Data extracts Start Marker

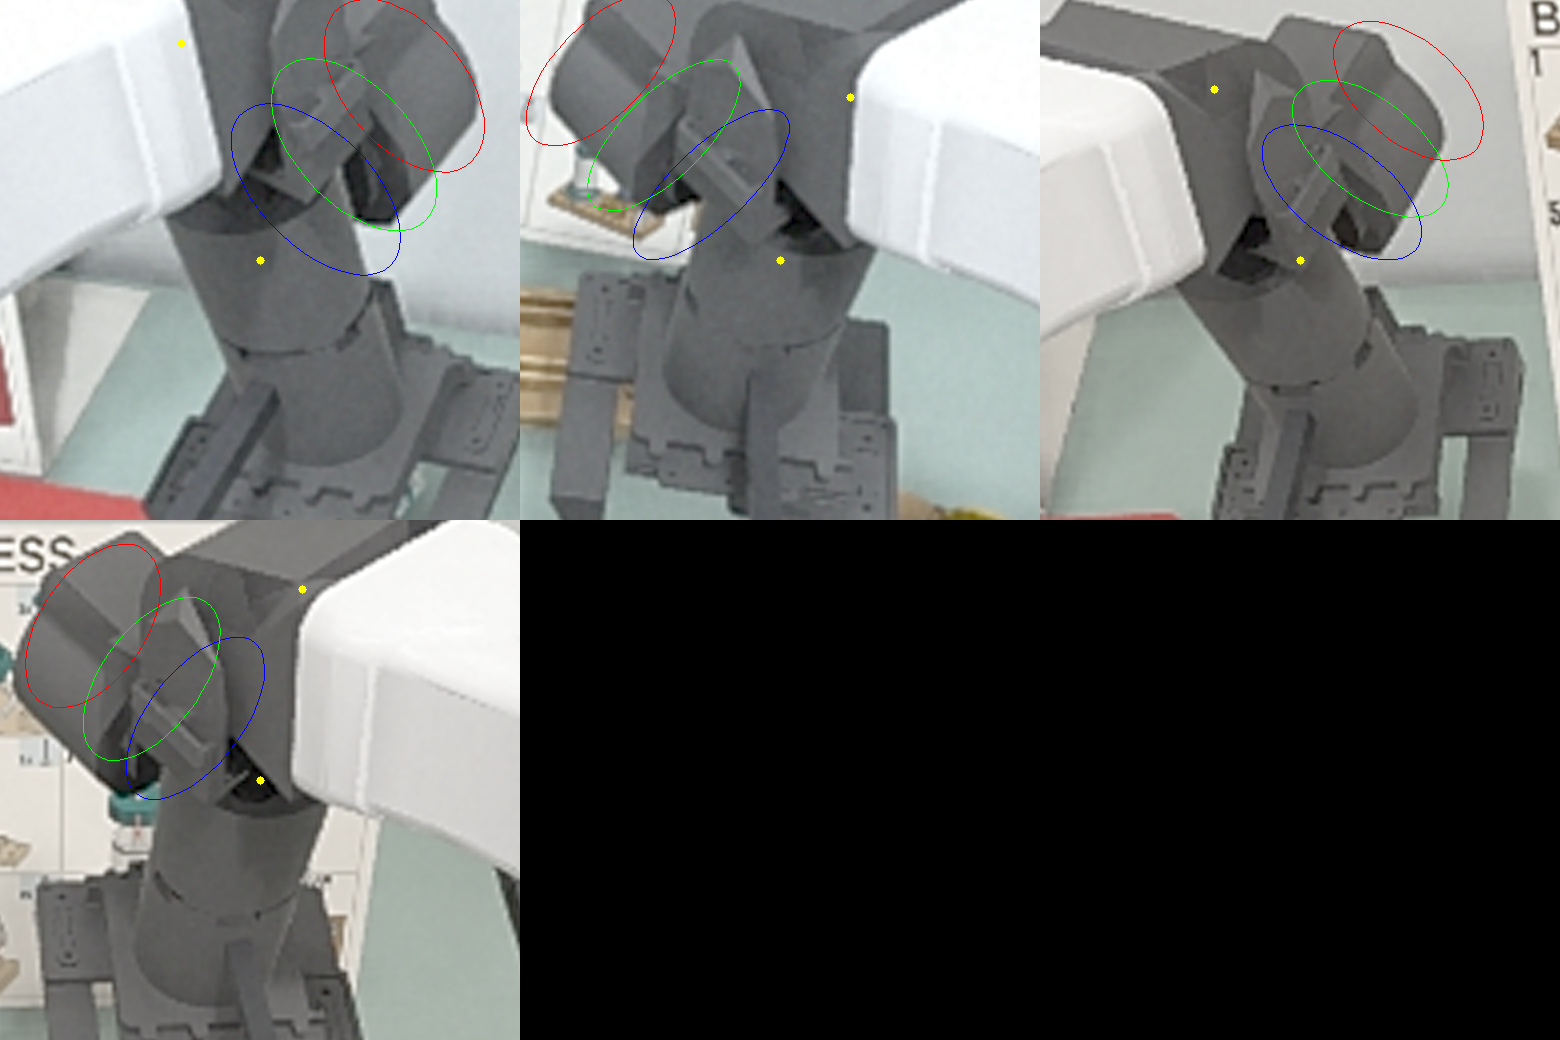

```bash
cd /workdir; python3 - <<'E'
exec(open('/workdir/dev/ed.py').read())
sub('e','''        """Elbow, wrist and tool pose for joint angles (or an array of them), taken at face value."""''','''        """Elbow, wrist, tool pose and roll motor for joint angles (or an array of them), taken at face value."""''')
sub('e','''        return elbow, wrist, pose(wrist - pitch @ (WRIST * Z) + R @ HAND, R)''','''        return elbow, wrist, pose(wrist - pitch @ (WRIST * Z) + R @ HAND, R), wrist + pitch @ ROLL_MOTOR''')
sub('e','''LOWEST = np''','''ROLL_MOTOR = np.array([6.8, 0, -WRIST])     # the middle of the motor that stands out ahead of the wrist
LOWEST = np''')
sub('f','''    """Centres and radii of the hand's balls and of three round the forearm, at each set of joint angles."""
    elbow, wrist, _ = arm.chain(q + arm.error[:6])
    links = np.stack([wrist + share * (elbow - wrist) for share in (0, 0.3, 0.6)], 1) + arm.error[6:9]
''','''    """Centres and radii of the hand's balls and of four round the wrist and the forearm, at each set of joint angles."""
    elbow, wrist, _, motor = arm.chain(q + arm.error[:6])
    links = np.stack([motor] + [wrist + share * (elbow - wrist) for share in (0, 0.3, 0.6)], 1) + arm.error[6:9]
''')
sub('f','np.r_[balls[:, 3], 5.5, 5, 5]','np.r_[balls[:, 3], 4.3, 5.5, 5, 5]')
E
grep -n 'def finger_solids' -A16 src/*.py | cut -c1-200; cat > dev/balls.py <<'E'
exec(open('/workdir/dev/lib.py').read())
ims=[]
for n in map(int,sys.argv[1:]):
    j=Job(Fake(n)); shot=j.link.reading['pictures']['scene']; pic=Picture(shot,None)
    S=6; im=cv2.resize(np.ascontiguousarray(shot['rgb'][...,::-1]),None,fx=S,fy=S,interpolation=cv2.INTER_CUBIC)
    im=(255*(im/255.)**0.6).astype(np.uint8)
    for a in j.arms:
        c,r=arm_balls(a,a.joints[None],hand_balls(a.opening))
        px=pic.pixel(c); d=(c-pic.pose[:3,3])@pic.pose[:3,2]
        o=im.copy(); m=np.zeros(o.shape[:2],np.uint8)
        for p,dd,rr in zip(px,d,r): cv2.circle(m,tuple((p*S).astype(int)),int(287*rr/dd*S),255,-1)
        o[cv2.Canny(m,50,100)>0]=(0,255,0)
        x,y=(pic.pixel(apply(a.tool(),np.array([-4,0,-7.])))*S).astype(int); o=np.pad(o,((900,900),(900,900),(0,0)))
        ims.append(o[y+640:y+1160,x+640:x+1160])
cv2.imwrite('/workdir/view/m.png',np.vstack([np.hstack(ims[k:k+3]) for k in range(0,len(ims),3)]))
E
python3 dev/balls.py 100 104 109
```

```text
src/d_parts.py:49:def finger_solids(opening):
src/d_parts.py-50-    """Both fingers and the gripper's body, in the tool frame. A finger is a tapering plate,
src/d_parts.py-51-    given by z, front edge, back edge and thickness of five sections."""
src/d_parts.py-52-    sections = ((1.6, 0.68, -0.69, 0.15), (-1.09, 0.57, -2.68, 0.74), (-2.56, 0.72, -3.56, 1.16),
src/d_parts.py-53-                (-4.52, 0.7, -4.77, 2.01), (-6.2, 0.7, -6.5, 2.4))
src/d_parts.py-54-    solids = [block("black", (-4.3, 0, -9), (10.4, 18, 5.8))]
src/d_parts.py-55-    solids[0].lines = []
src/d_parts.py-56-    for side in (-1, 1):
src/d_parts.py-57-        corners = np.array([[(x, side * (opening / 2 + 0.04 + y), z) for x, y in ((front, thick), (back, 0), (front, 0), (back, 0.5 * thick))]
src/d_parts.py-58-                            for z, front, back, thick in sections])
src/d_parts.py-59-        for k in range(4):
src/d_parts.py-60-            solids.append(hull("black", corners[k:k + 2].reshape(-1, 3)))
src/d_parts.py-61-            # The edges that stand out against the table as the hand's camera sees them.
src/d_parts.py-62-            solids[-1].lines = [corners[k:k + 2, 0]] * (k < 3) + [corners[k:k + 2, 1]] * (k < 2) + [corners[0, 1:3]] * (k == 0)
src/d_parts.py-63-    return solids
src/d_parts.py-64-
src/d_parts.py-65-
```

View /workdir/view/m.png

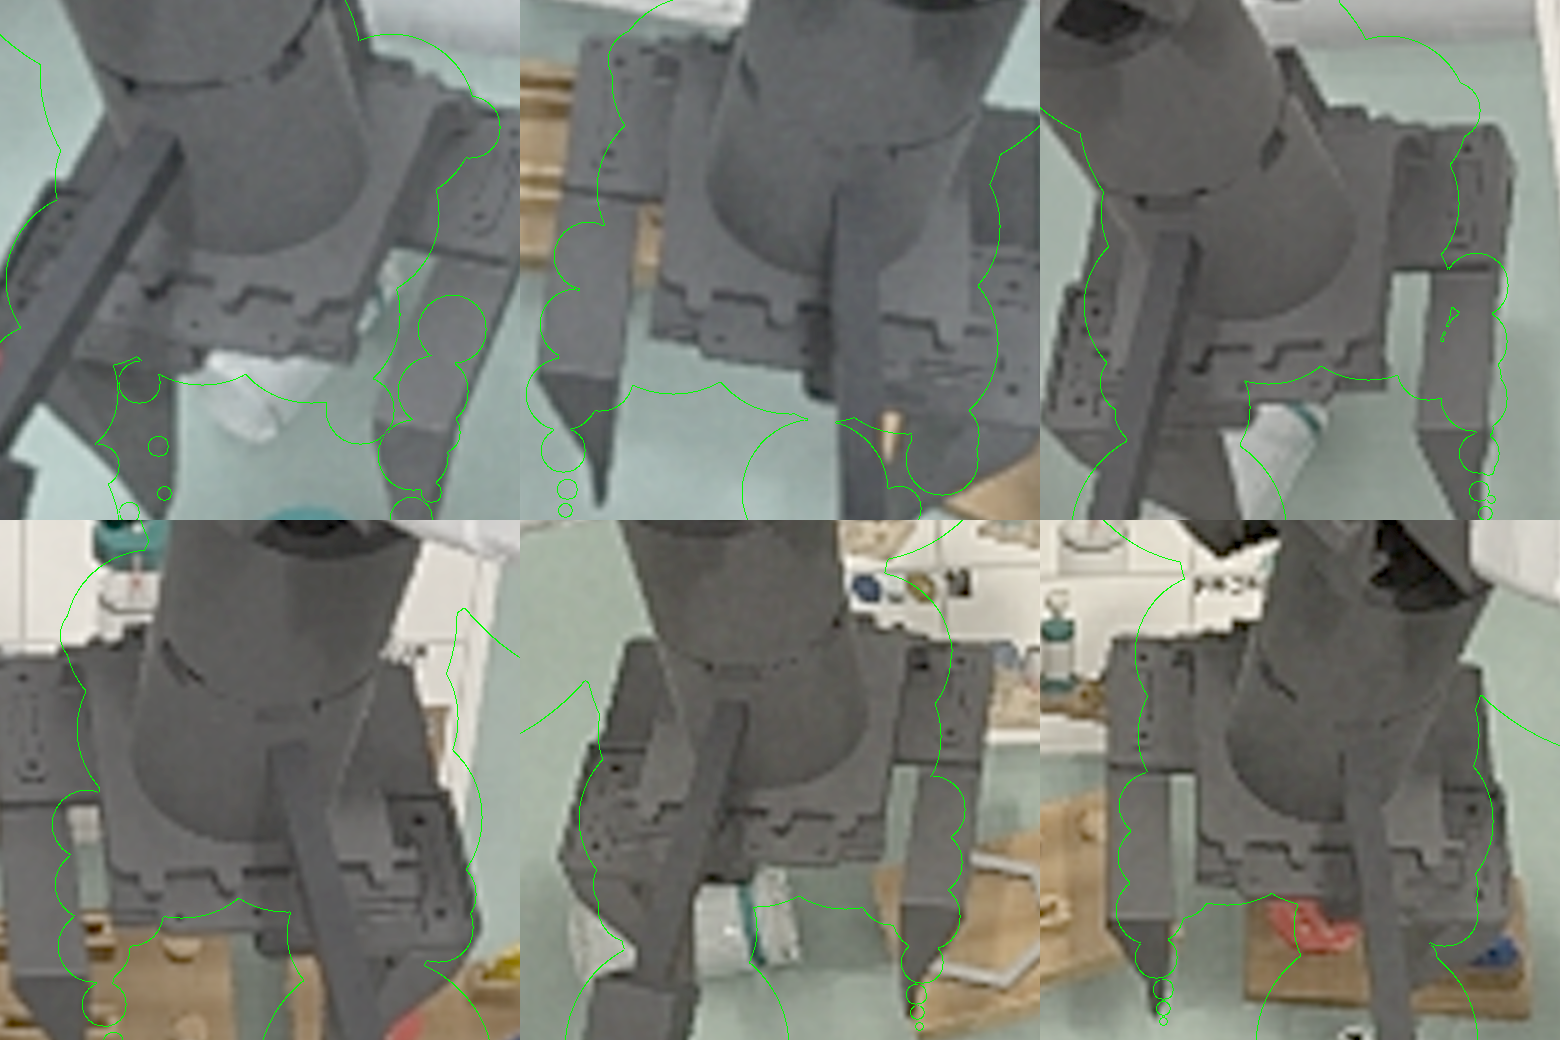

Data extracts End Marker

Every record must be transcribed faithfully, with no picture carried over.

```bash
cd /workdir; python3 - <<'E'
exec(open('/workdir/dev/ed.py').read())
sub('e','''        """Elbow, wrist and tool pose for joint angles (or an array of them), taken at face value."""''','''        """Elbow, wrist, tool pose and roll motor for joint angles (or an array of them), taken at face value."""''')
sub('e','''        return elbow, wrist, pose(wrist - pitch @ (WRIST * Z) + R @ HAND, R)''','''        return elbow, wrist, pose(wrist - pitch @ (WRIST * Z) + R @ HAND, R), wrist + pitch @ ROLL_MOTOR''')
sub('e','''LOWEST = np''','''ROLL_MOTOR = np.array([6.8, 0, -WRIST])     # the middle of the motor that stands out ahead of the wrist
LOWEST = np''')
sub('f','''    """Centres and radii of the hand's balls and of three round the forearm, at each set of joint angles."""
    elbow, wrist, _ = arm.chain(q + arm.error[:6])
    links = np.stack([wrist + share * (elbow - wrist) for share in (0, 0.3, 0.6)], 1) + arm.error[6:9]
''','''    """Centres and radii of the hand's balls and of four round the wrist and the forearm, at each set of joint angles."""
    elbow, wrist, _, motor = arm.chain(q + arm.error[:6])
    links = np.stack([motor] + [wrist + share * (elbow - wrist) for share in (0, 0.3, 0.6)], 1) + arm.error[6:9]
''')
sub('f','np.r_[balls[:, 3], 5.5, 5, 5]','np.r_[balls[:, 3], 4.3, 5.5, 5, 5]')
E
grep -n 'def finger_solids' -A16 src/*.py | cut -c1-200; cat > dev/balls.py <<'E'
exec(open('/workdir/dev/lib.py').read())
ims=[]
for n in map(int,sys.argv[1:]):
    j=Job(Fake(n)); shot=j.link.reading['pictures']['scene']; pic=Picture(shot,None)
    S=6; im=cv2.resize(np.ascontiguousarray(shot['rgb'][...,::-1]),None,fx=S,fy=S,interpolation=cv2.INTER_CUBIC)
    im=(255*(im/255.)**0.6).astype(np.uint8)
    for a in j.arms:
        c,r=arm_balls(a,a.joints[None],hand_balls(a.opening))
        px=pic.pixel(c); d=(c-pic.pose[:3,3])@pic.pose[:3,2]
        o=im.copy(); m=np.zeros(o.shape[:2],np.uint8)
        for p,dd,rr in zip(px,d,r): cv2.circle(m,tuple((p*S).astype(int)),int(287*rr/dd*S),255,-1)
        o[cv2.Canny(m,50,100)>0]=(0,255,0)
        x,y=(pic.pixel(apply(a.tool(),np.array([-4,0,-7.])))*S).astype(int); o=np.pad(o,((900,900),(900,900),(0,0)))
        ims.append(o[y+640:y+1160,x+640:x+1160])
cv2.imwrite('/workdir/view/m.png',np.vstack([np.hstack(ims[k:k+3]) for k in range(0,len(ims),3)]))
E
python3 dev/balls.py 100 104 109
```

```text
src/d_parts.py:49:def finger_solids(opening):
src/d_parts.py-50-    """Both fingers and the gripper's body, in the tool frame. A finger is a tapering plate,
src/d_parts.py-51-    given by z, front edge, back edge and thickness of five sections."""
src/d_parts.py-52-    sections = ((1.6, 0.68, -0.69, 0.15), (-1.09, 0.57, -2.68, 0.74), (-2.56, 0.72, -3.56, 1.16),
src/d_parts.py-53-                (-4.52, 0.7, -4.77, 2.01), (-6.2, 0.7, -6.5, 2.4))
src/d_parts.py-54-    solids = [block("black", (-4.3, 0, -9), (10.4, 18, 5.8))]
src/d_parts.py-55-    solids[0].lines = []
src/d_parts.py-56-    for side in (-1, 1):
src/d_parts.py-57-        corners = np.array([[(x, side * (opening / 2 + 0.04 + y), z) for x, y in ((front, thick), (back, 0), (front, 0), (back, 0.5 * thick))]
src/d_parts.py-58-                            for z, front, back, thick in sections])
src/d_parts.py-59-        for k in range(4):
src/d_parts.py-60-            solids.append(hull("black", corners[k:k + 2].reshape(-1, 3)))
src/d_parts.py-61-            # The edges that stand out against the table as the hand's camera sees them.
src/d_parts.py-62-            solids[-1].lines = [corners[k:k + 2, 0]] * (k < 3) + [corners[k:k + 2, 1]] * (k < 2) + [corners[0, 1:3]] * (k == 0)
src/d_parts.py-63-    return solids
src/d_parts.py-64-
src/d_parts.py-65-
```

View /workdir/view/m.png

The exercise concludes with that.